Almost all the soda he sells comes in glass bottles. (Soda doesn't taste as good in cans or plastic bottles, he said.) And pop served in bars or restaurants often comes out of a soda fountain machine that isn't correctly calibrated and hasn't been cleaned recently, he said.

Lazarchic, who also owns a fireworks company, an online wedding supply company and bottles his own line of soda called Whistler, first feared that a specialty soda shop might fizz out. But he's been selling about 3,000 to 4,000 bottles of soda a week. He charges $2.49 to $1.99 a pop, depending on how many bottles you buy.

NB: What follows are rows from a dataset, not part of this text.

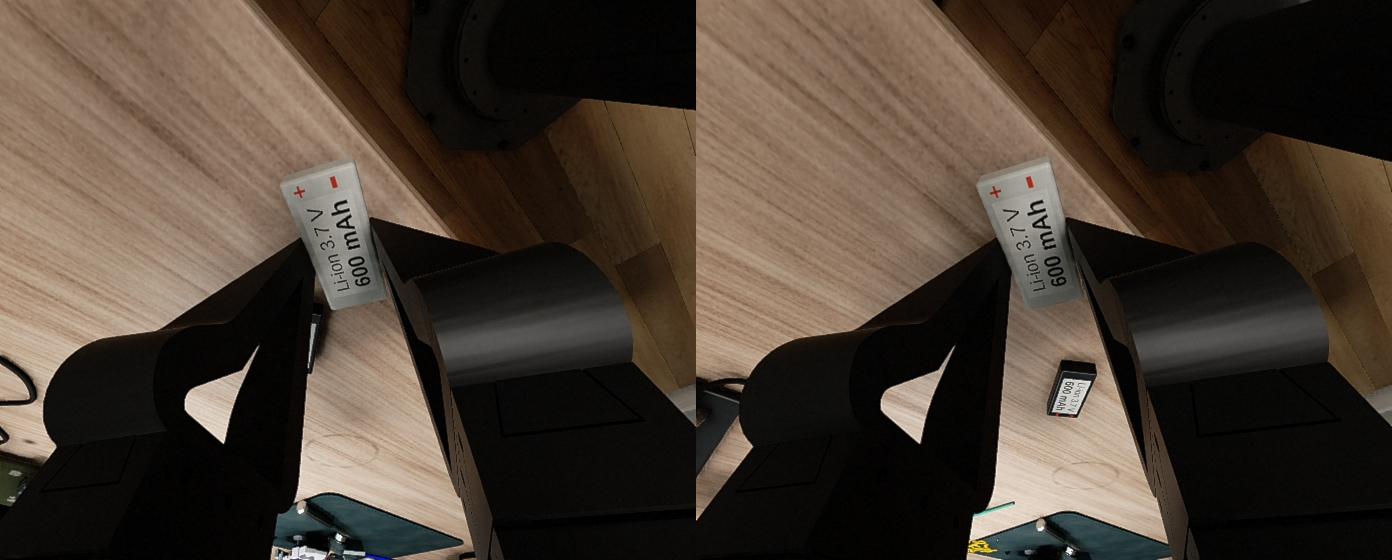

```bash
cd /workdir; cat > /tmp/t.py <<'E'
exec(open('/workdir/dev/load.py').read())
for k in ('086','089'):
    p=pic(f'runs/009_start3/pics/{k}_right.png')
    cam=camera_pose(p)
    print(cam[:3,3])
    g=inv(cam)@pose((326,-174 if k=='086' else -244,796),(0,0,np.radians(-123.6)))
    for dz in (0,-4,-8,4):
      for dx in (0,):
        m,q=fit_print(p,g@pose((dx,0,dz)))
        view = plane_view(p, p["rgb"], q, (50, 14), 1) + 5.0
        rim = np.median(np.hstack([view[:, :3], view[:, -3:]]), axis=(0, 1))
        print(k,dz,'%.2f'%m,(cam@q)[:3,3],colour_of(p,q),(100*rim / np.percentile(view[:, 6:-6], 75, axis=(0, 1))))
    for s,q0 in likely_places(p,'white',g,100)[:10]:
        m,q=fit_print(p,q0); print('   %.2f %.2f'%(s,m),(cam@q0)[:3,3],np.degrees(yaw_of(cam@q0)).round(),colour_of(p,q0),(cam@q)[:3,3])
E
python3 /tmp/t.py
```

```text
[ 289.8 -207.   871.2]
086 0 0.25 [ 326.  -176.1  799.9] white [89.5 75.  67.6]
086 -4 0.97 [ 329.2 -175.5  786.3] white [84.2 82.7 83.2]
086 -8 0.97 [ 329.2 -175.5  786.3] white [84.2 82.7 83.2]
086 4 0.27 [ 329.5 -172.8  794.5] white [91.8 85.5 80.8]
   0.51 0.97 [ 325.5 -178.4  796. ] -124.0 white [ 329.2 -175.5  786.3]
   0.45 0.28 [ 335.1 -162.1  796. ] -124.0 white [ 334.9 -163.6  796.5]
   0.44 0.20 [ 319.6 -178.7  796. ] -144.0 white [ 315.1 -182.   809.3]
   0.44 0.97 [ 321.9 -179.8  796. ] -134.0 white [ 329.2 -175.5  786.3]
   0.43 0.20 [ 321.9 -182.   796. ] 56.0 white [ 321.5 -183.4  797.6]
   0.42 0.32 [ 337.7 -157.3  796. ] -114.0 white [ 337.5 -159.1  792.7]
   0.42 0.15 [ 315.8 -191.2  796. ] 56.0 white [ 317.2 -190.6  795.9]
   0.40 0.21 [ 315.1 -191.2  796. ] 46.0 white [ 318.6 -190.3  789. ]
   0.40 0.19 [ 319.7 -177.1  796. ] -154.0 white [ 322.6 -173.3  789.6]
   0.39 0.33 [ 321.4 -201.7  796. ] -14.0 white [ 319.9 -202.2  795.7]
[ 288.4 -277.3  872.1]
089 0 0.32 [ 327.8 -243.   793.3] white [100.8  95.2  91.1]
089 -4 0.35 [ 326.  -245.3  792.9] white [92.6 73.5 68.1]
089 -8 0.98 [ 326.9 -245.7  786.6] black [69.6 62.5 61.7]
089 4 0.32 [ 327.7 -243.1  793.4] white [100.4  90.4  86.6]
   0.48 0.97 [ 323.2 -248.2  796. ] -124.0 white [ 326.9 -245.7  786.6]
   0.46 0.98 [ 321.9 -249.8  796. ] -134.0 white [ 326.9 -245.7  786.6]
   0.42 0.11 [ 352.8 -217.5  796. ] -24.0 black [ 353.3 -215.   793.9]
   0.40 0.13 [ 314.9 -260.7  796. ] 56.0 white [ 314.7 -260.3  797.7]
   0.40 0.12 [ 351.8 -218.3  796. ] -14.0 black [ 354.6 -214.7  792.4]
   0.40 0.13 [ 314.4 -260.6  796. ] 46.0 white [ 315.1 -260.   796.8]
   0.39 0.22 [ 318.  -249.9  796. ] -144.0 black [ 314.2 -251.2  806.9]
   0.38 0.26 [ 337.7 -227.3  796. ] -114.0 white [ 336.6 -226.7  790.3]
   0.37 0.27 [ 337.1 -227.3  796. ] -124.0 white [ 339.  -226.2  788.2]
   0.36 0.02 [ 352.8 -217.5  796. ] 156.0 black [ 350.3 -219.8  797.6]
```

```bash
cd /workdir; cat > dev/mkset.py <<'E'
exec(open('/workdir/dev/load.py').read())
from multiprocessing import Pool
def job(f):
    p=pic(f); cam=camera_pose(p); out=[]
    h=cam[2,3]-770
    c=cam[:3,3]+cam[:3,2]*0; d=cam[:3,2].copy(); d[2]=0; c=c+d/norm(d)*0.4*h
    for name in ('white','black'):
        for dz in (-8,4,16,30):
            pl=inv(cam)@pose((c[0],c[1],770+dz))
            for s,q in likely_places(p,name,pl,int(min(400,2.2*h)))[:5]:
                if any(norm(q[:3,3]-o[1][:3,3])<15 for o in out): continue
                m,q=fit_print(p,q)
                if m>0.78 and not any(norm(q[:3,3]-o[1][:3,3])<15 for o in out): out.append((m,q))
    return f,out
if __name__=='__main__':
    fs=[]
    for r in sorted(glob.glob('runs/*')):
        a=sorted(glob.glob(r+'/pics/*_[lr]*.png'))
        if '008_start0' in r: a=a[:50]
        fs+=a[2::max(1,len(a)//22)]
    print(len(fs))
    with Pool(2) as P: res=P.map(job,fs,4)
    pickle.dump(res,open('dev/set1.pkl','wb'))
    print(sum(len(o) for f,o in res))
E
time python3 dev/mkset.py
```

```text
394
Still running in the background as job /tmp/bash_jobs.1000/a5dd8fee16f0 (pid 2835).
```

Soda pop lately has been coming under increasing criticism for being linked to increased risk of tooth decay, obesity, diabetes and heart disease.

Lazarchic's response: "Just drink one, for God's sake. Have some discipline."

The Minnesota Soda Festival
When: 10 a.m.-7 p.m. Aug. 4 at the Blue Sun Soda Shop, 1625 County Hwy. 10, Spring Lake Park.
Admission: Free, but tickets for 20 tastings cost $5. There also are a limited number of VIP tickets, costing $20 each, which include unlimited sodas, a collectible tasting cup, T-shirt and a meal voucher good at any food truck at the event. Bouncy castles, face painting and carnival games will also be at the event.